From the hurt, anger, and sadness there must come inspiration. There will always be a pang in my chest when I think of Dr. Thomas and her family; there should be something else too if I am to honour someone who serves as a role model for Canadian Ismaili women – all of humanity, for that matter.

I cannot promise to be selfless every day. I cannot promise I won’t have days when I feel burdened by earthly work. But I can take each day as it comes and ask myself, what am I doing today that will contribute to my legacy? And, equally important, how am I involving my family in creating this legacy so that we may share it and be bound by it?

When looking to the future, my husband and I dream of projects that we can initiate or in which we can be involved at some level. One day, we say, we will volunteer together, show our children what’s truly important. Another glance out the window brings an awareness: the clock keeps ticking. It is now completely daylight. In the 45 minutes that I have been sitting here, kept company by the hum of the baby monitor, the earth has rotated slightly. Time isn’t waiting for me to start living my convictions.

My heart and prayers go out to everyone affected by the loss of their loved ones, and my deep gratitude and respect to Dr. Roshan Thomas for what she has done, and for what her legacy will continue to do, for the global community. Navroz has a new meaning now as I will always remember the extra nudge I received this year to turn hurt into hope and act today.

 

 

 

 

11 thoughts on “A Tribute To Dr. Roshan Thomas: From The Hurt Comes Inspiration

  1. Beautifully written Taslim. I didn’t know about Dr Thomas or her work before this tragedy occurred, but reading your words I’m sitting here sharing your sorrow and tears. Thank you for reminding me that I too need to begin to act and do today, not just think about and plan to ‘do something’ in the future.
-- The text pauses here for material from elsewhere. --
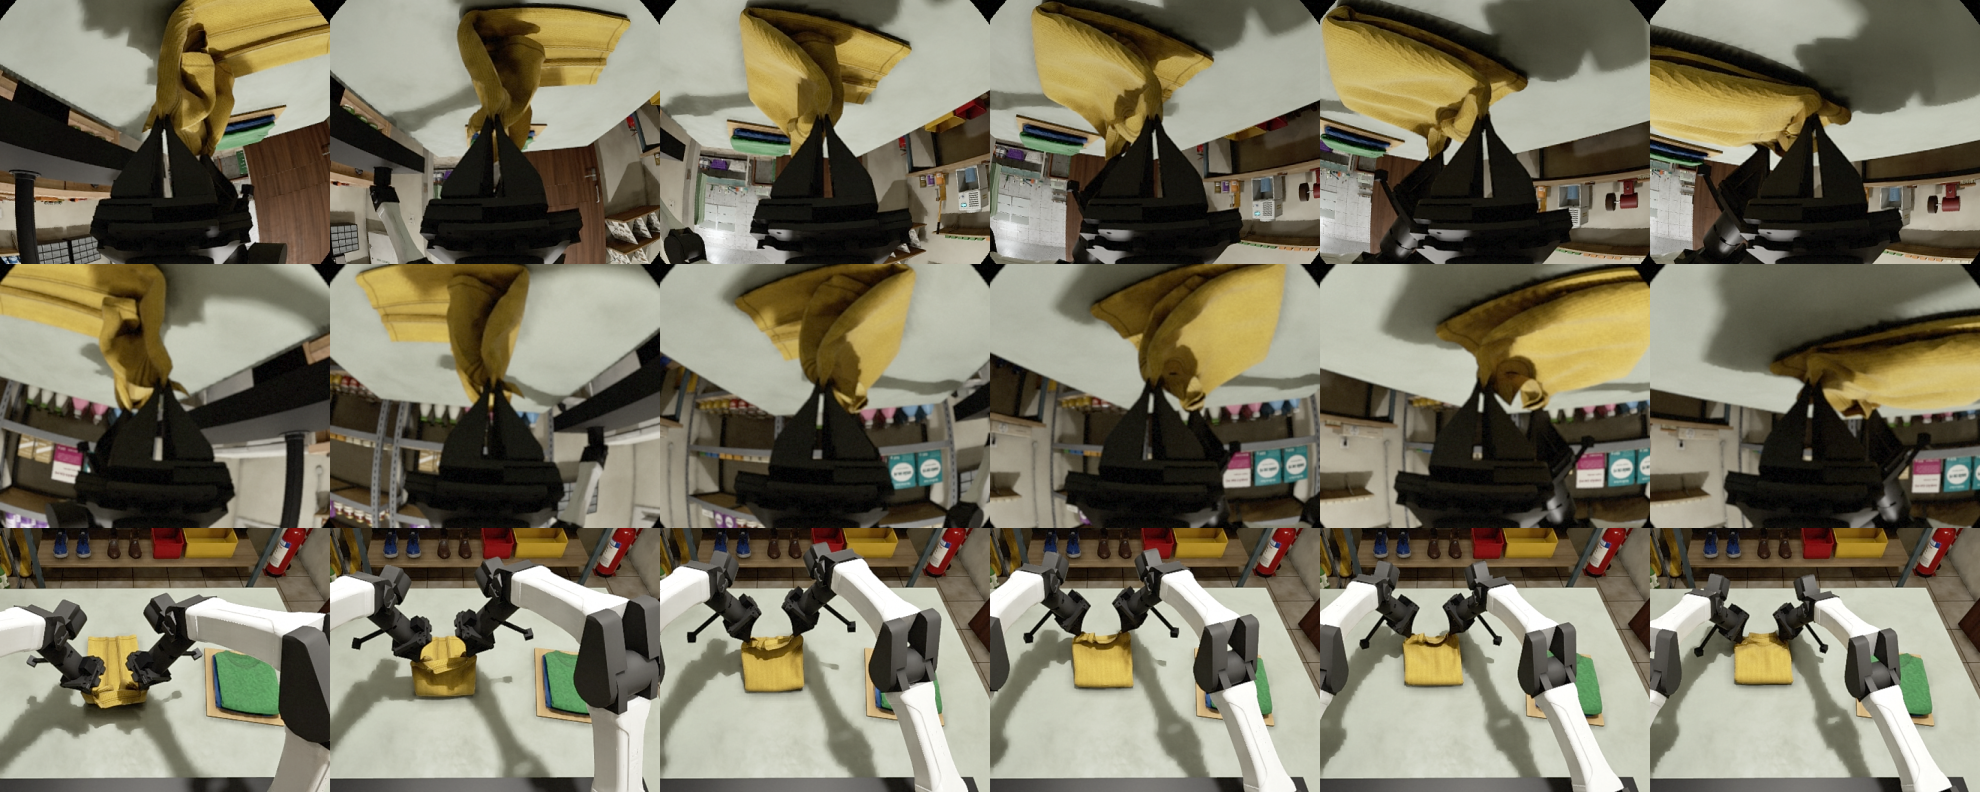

    1. Thank you for your comment, Raj. My hope is that everyone touched by her, directly or indirectly, will do the same.

  2. Thanks Taslim for sharing your grief for Dr. Thomas and Ms. Kassam. We knew both and both were inspirations and touched many lives. They were beacons of light in a hopeless place. I only hope that their legacies live on and others take their place and continue the wonderful work that they were doing. I share your grief and pain.

    Tazim

    1. Thank you for reading and sharing with me as well, Tazim. Every time we speak of their work, and do what we can to contribute to the betterment of our communities, their legacies live on. My condolences to you for these losses.

    1. Thank you and amen, Sayed. I was not able to read the Arabic but an aunt translated for me; your prayers for the deceased echo mine.

  3. Taslim,
    How beautifully you have expressed the sorrow of the loss of childhood innocence and paid such tribute to Roshan Thomas who was trying to bring hope to the children of Afganistan.
    Taslim, you sound young – I am a grandmother – have 2 girls and 2 grandsons and I agree all the children need our help to bring back hope and innocence. Keep up the wonderful work you are doing with your pen and hope individually and collectively we can make this a better world. You have also given me a new meaning to Navroz, Thank you,
    Dilshad

    1. Thank you, Dilshad. Your encouraging words are much appreciated; your grandchildren are lucky to have you praying for a better world for them. I will always believe that people are inherently good and have the ability to contribute positively to their communities, given hope and love. My kids are 6, 4 and 3 months, and I write as part of my legacy for them.

  4. Very well written. May her soul rest in eternal peace.i don’t know when this all will stop. She is truly a martyr who sacrificed her life for a great cause. Those 4 illetrate gumen must have been promised the heaven in return of this coward attack by their ignorant masters, but those blank minded people didn’t know that they are gonna be the addition to the hell. Roshan Thomas is always alive as martyr never dies.

    1. Thank you, Imran, for reading and commenting. I can understand your anger and agree that Dr. Thomas’s spirit will never die. I pray for the peace of the departed, as well as those left behind who must live in a world where, sadly, this happens.